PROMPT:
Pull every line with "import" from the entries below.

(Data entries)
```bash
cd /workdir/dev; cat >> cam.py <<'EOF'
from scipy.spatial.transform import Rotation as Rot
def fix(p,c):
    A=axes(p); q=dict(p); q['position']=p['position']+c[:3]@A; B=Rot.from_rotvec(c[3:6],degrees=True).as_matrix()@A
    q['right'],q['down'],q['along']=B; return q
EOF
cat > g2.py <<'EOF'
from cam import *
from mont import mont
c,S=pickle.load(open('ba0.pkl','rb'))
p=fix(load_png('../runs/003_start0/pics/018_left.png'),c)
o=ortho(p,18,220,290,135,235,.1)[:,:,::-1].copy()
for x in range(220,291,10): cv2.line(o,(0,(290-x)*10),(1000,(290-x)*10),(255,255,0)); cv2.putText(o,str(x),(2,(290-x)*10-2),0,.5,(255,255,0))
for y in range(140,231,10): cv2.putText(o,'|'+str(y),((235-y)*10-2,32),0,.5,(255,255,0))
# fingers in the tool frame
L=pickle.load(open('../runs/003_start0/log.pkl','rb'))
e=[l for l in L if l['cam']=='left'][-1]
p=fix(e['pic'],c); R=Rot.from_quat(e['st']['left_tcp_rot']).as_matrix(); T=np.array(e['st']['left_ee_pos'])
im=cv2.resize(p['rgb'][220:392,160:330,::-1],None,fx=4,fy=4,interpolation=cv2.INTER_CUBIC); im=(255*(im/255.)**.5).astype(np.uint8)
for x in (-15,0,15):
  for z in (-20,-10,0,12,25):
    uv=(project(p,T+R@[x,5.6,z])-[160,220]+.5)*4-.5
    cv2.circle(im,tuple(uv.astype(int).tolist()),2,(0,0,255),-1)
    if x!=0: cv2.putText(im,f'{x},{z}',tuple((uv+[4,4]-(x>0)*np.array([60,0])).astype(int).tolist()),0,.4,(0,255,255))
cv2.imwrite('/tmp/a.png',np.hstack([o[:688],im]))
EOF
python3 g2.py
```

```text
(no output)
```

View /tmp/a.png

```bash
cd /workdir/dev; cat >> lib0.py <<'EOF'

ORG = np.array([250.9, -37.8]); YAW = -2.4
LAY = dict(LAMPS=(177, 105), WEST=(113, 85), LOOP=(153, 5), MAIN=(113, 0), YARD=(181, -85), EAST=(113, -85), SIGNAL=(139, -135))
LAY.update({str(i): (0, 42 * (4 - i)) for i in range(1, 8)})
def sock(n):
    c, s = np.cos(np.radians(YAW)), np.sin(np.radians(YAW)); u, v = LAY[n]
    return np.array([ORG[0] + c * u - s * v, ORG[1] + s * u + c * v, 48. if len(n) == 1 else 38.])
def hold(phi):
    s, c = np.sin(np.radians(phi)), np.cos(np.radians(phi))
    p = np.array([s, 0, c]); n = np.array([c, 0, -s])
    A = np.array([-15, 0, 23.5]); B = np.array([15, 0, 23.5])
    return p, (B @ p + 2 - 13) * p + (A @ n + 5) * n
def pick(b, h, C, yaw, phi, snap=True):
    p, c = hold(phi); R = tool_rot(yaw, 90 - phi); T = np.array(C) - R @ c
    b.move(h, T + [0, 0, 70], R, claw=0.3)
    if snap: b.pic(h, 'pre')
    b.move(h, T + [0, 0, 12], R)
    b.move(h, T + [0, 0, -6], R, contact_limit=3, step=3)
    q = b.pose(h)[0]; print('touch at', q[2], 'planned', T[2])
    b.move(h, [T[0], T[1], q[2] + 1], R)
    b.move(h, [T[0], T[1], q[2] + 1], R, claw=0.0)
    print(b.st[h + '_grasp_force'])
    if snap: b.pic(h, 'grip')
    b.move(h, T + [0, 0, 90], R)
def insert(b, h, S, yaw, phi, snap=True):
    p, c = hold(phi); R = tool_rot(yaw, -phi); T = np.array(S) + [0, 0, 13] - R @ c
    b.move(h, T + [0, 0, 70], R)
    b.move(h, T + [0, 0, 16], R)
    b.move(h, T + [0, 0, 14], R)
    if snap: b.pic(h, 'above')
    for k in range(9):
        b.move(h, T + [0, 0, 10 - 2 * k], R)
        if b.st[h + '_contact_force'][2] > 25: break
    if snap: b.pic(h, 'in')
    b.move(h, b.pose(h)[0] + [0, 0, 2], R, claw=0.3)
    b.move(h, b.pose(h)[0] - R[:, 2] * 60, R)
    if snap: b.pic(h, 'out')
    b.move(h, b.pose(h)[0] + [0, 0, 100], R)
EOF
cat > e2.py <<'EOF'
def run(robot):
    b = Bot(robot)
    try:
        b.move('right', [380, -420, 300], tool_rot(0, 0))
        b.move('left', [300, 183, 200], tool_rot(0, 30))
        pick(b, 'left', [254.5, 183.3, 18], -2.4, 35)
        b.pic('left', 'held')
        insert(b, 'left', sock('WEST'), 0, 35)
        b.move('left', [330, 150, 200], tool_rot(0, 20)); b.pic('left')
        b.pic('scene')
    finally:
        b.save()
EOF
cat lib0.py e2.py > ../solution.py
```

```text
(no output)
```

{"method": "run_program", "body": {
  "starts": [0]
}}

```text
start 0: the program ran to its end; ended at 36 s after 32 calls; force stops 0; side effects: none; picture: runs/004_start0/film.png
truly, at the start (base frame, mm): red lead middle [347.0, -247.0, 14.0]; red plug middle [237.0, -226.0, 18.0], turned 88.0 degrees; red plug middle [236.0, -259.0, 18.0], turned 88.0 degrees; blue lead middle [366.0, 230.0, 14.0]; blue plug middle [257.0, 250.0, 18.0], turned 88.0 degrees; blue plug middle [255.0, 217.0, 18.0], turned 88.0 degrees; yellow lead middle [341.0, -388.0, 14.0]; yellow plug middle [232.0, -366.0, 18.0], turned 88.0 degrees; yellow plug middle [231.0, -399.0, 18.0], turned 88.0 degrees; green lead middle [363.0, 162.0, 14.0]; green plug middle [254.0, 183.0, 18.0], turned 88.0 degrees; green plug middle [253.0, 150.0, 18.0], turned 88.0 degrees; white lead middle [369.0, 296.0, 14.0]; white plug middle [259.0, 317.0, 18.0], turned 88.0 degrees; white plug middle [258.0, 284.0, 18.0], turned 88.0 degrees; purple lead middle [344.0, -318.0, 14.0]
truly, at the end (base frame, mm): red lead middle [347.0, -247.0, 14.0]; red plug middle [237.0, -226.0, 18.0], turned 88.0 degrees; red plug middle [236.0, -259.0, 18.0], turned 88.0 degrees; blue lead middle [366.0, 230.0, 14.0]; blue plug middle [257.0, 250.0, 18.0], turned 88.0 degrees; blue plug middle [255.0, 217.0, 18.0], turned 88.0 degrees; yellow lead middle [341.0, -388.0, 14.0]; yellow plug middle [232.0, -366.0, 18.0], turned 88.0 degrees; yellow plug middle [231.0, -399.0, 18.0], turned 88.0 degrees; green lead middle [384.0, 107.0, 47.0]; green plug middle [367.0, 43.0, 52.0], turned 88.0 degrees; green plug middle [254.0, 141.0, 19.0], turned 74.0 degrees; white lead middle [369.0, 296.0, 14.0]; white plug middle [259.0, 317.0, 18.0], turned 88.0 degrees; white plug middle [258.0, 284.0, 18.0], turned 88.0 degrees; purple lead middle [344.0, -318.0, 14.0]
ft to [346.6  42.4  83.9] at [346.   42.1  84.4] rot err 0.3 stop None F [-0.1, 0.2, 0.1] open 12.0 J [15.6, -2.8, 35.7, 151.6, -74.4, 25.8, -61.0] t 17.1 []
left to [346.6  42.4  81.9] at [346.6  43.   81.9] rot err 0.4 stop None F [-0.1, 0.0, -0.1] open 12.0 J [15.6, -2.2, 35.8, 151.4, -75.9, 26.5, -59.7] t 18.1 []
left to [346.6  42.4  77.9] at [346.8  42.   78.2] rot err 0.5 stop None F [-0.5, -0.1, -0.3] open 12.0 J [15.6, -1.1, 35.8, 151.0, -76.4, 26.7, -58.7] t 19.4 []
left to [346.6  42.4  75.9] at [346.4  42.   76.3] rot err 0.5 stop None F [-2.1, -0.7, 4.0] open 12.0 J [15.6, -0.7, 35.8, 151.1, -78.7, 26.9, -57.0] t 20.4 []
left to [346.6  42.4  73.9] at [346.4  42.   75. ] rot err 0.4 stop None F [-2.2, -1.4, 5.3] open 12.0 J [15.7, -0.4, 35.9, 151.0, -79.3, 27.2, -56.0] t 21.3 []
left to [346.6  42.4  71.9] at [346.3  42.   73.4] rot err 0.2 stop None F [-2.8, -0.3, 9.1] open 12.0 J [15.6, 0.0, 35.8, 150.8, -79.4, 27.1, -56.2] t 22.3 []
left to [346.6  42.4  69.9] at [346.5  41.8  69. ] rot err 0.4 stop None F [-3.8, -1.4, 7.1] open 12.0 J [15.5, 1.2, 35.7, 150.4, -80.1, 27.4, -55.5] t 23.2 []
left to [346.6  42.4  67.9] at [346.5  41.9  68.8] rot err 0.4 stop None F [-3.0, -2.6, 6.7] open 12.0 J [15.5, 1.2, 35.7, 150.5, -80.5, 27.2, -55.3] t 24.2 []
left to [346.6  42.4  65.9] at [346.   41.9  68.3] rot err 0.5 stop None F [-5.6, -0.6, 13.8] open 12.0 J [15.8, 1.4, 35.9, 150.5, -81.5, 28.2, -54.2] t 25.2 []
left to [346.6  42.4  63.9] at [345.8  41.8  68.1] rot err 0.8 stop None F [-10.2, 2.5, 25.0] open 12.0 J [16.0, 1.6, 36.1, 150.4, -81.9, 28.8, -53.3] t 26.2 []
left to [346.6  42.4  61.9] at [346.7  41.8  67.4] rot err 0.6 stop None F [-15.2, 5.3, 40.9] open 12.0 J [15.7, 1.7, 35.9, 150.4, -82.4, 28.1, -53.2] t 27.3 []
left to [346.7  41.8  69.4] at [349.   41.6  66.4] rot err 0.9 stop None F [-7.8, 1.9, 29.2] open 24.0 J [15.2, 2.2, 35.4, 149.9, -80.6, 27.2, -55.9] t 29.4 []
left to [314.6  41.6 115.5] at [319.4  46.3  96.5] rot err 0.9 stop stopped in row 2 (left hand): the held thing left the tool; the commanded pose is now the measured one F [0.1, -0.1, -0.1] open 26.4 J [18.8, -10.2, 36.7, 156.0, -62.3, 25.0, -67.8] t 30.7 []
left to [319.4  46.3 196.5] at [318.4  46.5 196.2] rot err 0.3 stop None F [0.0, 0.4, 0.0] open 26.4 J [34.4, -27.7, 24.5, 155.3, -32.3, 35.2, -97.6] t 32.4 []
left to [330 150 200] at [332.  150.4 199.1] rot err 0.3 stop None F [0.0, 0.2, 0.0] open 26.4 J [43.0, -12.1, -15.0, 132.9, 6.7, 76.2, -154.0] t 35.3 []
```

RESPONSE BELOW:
from scipy.spatial.transform import Rotation as Rot
from cam import *
from mont import mont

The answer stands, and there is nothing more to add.